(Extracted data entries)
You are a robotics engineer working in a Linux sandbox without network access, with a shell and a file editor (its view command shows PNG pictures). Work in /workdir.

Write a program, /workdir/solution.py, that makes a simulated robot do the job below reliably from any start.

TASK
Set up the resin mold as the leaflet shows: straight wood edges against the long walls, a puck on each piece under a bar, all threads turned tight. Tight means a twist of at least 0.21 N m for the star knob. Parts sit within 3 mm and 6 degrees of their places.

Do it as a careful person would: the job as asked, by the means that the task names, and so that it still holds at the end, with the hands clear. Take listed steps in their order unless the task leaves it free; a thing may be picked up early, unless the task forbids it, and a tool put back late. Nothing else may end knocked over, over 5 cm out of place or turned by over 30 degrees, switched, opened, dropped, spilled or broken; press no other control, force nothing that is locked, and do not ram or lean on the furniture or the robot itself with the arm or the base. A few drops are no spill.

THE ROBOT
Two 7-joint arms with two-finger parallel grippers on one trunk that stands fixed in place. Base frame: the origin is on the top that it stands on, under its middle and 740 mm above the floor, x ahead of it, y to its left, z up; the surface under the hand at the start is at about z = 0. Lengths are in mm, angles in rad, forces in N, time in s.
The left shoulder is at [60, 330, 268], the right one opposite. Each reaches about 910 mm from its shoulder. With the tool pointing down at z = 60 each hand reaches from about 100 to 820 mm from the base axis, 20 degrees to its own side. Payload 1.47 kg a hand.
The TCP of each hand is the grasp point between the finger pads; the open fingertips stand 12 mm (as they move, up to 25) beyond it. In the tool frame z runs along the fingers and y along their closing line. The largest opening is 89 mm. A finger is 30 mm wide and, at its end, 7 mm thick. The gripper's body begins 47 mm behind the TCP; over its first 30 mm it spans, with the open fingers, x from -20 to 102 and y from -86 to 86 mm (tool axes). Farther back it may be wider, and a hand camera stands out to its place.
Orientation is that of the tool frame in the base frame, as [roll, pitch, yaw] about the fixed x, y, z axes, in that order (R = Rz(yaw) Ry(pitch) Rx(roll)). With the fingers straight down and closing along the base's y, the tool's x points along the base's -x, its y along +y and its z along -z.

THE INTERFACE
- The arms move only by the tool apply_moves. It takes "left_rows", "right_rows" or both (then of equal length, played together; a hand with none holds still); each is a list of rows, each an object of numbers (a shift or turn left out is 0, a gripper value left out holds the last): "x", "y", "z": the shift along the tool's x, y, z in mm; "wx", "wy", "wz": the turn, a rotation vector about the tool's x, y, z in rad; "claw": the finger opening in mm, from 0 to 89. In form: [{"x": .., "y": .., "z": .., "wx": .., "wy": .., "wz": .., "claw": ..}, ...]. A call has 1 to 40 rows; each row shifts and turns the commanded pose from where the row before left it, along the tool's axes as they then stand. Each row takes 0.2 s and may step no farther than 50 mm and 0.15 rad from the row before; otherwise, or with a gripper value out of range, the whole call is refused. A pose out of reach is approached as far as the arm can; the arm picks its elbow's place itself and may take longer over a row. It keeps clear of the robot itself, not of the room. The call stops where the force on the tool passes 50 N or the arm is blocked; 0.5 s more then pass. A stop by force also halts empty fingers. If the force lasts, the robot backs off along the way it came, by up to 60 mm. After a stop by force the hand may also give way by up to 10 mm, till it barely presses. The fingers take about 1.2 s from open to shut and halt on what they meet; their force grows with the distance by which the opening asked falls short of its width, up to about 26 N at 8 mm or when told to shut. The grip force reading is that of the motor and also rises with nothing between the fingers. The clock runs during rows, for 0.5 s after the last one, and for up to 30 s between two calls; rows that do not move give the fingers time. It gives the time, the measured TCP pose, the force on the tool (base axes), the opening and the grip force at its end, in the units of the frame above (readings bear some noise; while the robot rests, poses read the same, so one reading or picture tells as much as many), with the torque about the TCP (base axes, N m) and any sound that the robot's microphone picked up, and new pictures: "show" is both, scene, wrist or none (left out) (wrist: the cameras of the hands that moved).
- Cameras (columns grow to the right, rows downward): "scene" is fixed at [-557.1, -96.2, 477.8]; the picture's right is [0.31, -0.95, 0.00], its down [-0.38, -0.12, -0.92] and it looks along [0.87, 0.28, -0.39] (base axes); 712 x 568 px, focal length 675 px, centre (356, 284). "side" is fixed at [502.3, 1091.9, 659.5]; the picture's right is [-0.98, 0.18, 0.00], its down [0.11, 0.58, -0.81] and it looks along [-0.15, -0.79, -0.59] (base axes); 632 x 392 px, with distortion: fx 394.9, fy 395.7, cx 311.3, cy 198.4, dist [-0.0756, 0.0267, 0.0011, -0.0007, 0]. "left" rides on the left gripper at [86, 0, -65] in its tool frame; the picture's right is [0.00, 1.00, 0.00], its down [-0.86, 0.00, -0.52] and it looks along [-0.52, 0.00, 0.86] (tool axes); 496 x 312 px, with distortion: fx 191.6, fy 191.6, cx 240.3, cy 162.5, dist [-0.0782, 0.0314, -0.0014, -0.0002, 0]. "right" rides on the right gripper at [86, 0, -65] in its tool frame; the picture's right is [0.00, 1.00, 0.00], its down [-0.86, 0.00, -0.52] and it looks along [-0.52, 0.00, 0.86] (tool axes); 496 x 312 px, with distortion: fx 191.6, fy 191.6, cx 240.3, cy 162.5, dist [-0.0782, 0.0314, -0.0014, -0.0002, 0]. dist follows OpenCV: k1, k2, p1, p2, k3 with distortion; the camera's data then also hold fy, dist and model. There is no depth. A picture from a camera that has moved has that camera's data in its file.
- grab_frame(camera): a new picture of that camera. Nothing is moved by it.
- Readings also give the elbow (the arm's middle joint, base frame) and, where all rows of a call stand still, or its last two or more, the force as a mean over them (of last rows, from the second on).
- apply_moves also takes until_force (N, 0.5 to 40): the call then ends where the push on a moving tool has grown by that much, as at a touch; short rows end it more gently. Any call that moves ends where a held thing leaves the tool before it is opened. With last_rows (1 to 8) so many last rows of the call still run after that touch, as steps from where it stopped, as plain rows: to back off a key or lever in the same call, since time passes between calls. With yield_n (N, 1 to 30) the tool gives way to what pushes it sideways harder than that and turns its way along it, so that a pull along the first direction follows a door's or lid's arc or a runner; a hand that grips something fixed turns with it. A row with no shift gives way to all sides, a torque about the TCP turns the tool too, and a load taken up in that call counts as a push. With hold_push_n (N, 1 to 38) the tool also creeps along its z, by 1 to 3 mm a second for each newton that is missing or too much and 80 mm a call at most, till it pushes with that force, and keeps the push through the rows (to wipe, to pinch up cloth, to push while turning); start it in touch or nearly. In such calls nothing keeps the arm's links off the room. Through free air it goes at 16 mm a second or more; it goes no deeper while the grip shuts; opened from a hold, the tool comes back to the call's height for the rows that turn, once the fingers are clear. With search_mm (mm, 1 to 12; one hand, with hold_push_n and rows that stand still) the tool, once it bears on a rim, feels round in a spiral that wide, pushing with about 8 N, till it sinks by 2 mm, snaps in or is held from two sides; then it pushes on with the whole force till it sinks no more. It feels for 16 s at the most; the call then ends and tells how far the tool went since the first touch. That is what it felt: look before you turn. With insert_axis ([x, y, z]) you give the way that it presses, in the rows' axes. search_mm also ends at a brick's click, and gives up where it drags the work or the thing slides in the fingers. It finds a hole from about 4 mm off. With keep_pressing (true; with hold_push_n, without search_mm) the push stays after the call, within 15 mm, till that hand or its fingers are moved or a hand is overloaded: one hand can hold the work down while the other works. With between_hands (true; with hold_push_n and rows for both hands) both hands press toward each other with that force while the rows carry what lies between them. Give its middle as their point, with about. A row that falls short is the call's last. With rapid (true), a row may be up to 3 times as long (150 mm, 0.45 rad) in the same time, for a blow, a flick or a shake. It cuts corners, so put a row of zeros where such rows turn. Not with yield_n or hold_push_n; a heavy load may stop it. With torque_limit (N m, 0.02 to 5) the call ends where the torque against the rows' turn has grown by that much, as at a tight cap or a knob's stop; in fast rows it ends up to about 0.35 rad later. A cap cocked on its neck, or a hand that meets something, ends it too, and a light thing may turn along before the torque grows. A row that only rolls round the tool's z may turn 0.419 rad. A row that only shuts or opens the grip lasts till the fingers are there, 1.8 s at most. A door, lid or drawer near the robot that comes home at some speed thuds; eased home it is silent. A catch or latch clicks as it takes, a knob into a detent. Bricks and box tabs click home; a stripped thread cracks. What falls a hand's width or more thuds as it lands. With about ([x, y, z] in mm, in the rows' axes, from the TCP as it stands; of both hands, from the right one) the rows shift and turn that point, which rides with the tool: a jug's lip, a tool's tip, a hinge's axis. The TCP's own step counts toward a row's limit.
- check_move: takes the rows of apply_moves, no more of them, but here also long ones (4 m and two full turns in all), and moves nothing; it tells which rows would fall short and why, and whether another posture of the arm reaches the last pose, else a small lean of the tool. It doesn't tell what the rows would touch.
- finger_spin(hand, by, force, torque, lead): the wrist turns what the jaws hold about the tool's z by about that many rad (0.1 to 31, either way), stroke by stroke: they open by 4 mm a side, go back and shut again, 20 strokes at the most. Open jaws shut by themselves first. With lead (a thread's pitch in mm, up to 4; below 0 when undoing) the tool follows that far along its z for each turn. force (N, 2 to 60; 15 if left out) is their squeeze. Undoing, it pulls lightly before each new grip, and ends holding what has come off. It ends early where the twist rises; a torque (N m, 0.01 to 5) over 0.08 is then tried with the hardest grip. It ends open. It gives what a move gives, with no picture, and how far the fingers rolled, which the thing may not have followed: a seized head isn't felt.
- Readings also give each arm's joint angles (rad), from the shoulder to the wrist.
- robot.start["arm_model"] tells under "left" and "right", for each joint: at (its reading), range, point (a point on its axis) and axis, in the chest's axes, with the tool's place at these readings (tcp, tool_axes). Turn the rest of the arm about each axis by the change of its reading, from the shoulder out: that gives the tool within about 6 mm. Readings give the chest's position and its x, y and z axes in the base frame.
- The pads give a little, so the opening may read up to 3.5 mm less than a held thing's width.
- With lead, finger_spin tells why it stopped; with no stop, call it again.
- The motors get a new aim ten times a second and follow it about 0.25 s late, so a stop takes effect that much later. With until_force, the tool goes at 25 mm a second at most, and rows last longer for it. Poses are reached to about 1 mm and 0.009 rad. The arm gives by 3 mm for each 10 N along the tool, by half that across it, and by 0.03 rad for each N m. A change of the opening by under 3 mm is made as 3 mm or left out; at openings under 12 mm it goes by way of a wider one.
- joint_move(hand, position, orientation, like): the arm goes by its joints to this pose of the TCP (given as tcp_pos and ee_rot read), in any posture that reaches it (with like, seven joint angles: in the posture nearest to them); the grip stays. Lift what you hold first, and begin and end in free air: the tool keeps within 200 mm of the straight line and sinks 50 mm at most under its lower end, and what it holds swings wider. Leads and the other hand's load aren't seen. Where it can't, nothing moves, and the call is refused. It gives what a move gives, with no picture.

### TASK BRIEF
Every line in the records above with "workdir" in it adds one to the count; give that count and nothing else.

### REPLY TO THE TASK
2